A decoração, que encantou o público logo na chegada, levou a assinatura do produtor de moda e cultural Edson Guilherme, idealizador da festa, com apoio da Éclat que cedeu os móveis. Já na entrada, uma exposição de motos da Royal Enfield chamou a atenção dos convidados, inclusive do governador Mauro Mendes e da primeira-dama Virginia Mendes, que fizeram questão de prestigiar o evento.
A mesa farta foi um dos grandes destaques da tarde. A feijoada, considerada espetacular pelos presentes, teve a assinatura da chef Leila Malouf, garantindo sabor e qualidade à altura da tradição da festa. No aconchegante espaço lounge, móveis e elementos cenográficos remeteram ao mar de Ibiza, criando um ambiente sofisticado e acolhedor.
No palco, atrações nacionais consagradas elevaram ainda mais o nível da celebração. O grupo Art Popular fez um show vibrante, colocando o público para cantar e sambar do início ao fim. Já o CDB – Categoria de Base manteve a energia em alta e transformou a tarde e o início da noite em um verdadeiro espetáculo musical. A combinação de estilos se mostrou acertada e aqueceu os foliões para o Carnaval.
Entre veteranos e estreantes, o sentimento foi unânime. A jornalista Karine Arruda participou pela primeira vez e não economizou elogios. “Minha primeira vez no FeijoFolia 2026 foi simplesmente inesquecível. Estrutura impecável, muita música boa e a melhor feijoada sendo servida à vontade. Já estou me planejando para o próximo ano”, afirmou.
Já Katia Arruda, frequentadora assídua, reforçou a importância da festa no calendário local. “Feijofolia faz parte da história do carnaval da nossa terra amada.
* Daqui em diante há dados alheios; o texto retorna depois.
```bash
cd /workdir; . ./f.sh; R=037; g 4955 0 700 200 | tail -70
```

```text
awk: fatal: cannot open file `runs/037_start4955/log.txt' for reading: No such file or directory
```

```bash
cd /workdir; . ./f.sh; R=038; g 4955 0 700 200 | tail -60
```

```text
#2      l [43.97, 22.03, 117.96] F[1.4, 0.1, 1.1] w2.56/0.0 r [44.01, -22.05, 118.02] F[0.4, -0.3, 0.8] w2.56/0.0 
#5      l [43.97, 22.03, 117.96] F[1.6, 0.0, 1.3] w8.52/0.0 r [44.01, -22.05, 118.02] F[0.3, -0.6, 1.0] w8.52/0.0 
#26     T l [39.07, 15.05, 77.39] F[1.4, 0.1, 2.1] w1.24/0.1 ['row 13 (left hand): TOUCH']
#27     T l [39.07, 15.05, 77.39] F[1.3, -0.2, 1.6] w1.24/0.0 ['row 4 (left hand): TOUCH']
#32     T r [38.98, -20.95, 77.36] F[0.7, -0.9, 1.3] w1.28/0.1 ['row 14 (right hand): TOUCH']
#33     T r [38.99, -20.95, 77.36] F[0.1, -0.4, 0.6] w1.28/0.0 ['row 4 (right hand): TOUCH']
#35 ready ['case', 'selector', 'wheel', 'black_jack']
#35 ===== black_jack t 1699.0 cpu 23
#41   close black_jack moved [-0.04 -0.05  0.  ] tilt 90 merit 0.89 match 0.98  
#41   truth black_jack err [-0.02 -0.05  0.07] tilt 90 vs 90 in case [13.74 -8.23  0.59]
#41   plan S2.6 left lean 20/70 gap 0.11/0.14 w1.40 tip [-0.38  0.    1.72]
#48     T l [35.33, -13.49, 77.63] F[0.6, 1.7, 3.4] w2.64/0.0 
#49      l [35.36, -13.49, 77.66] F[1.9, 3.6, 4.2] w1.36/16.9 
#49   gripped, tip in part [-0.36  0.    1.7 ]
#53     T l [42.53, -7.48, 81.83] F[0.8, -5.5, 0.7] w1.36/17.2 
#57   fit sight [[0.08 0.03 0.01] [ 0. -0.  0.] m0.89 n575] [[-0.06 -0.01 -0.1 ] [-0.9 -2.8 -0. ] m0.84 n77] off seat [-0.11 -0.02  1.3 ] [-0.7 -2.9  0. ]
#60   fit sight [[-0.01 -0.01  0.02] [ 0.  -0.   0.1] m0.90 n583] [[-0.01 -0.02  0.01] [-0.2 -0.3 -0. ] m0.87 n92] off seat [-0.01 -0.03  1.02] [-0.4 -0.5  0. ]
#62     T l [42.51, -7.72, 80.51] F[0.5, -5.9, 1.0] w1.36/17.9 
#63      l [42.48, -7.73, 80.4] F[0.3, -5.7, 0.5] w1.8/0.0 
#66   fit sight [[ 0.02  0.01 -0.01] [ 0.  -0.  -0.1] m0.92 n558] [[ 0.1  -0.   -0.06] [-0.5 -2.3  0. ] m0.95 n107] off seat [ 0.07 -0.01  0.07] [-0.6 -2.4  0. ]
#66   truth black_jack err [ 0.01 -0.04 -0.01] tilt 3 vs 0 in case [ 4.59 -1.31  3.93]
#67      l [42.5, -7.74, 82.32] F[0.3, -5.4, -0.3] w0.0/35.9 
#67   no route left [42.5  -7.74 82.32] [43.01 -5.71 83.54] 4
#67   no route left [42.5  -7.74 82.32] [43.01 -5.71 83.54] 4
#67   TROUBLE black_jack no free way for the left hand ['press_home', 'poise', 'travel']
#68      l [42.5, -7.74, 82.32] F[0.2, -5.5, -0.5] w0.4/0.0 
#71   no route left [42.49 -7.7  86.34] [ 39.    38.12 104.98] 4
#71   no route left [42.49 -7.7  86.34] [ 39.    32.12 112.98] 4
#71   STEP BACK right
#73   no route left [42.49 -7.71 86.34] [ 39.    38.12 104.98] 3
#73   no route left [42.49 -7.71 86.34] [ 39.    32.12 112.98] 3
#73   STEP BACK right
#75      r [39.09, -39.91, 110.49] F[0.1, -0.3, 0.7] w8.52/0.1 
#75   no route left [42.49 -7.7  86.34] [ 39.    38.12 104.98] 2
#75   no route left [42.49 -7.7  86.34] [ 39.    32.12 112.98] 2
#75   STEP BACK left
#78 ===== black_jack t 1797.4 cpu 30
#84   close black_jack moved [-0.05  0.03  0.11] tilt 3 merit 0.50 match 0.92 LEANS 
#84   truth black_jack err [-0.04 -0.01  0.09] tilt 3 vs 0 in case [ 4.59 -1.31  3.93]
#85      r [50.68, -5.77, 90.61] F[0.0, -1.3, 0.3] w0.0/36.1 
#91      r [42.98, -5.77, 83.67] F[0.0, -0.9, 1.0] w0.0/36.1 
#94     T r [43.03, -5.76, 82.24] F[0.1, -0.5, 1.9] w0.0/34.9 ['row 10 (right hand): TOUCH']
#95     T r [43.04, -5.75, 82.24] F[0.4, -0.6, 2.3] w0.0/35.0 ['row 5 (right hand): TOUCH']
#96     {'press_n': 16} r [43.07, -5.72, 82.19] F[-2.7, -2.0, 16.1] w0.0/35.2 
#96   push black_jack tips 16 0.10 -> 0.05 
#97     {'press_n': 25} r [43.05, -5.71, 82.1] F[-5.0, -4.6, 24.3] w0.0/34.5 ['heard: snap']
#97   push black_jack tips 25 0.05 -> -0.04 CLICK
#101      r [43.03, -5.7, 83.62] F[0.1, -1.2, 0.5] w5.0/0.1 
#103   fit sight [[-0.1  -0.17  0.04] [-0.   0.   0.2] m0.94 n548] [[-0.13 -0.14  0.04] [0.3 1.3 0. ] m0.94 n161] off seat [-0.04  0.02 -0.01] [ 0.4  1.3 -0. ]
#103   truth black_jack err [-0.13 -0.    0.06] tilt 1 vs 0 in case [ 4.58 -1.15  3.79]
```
Foi tudo impecável: organização, comida deliciosa, ambiente encantador e música vibrante. Uma experiência memorável do início ao fim.”
O prefeito de Chapada dos Guimarães, Osmar Froner também destacou a relevância do evento e parabenizou Edson Guilherme pelo compromisso com a cultura. “A FeijoFolia é um evento belíssimo, que abre o nosso Carnaval com muita qualidade. Iniciativas como essa fortalecem o turismo, movimentam a economia e valorizam a nossa gente”, declarou.
Emocionado com mais uma edição histórica, Edson Guilherme celebrou o resultado. “Cada detalhe foi pensado com muito amor e responsabilidade. Ver mais de duas mil pessoas felizes, celebrando, reencontrando amigos e vivendo essa energia é a maior recompensa. A FeijoFolia é mais que uma festa, é um movimento de valorização da nossa cultura, do nosso turismo e das pessoas que acreditam nesse sonho. Meu coração é só gratidão”, afirmou.
A realização do evento contou com o apoio de empresários e patrocinadores que investem na cultura de Mato Grosso, entre eles Pref. de Chapada dos Guimarães, Coca-Cola, Amigo Internet, Shopping Estação, Lebrinha, Vale Gramado, CasaCor Cuiabá, Éclat Decoração, Royal Enfield, Excelência, Pantene, Vizzela, Hellmann’s, Comfort, 3 Corações, Mac, Buffet Leila Malouf, Arquiteton, Arruda Produções, Sing Marketing e Mídia, Bild Led.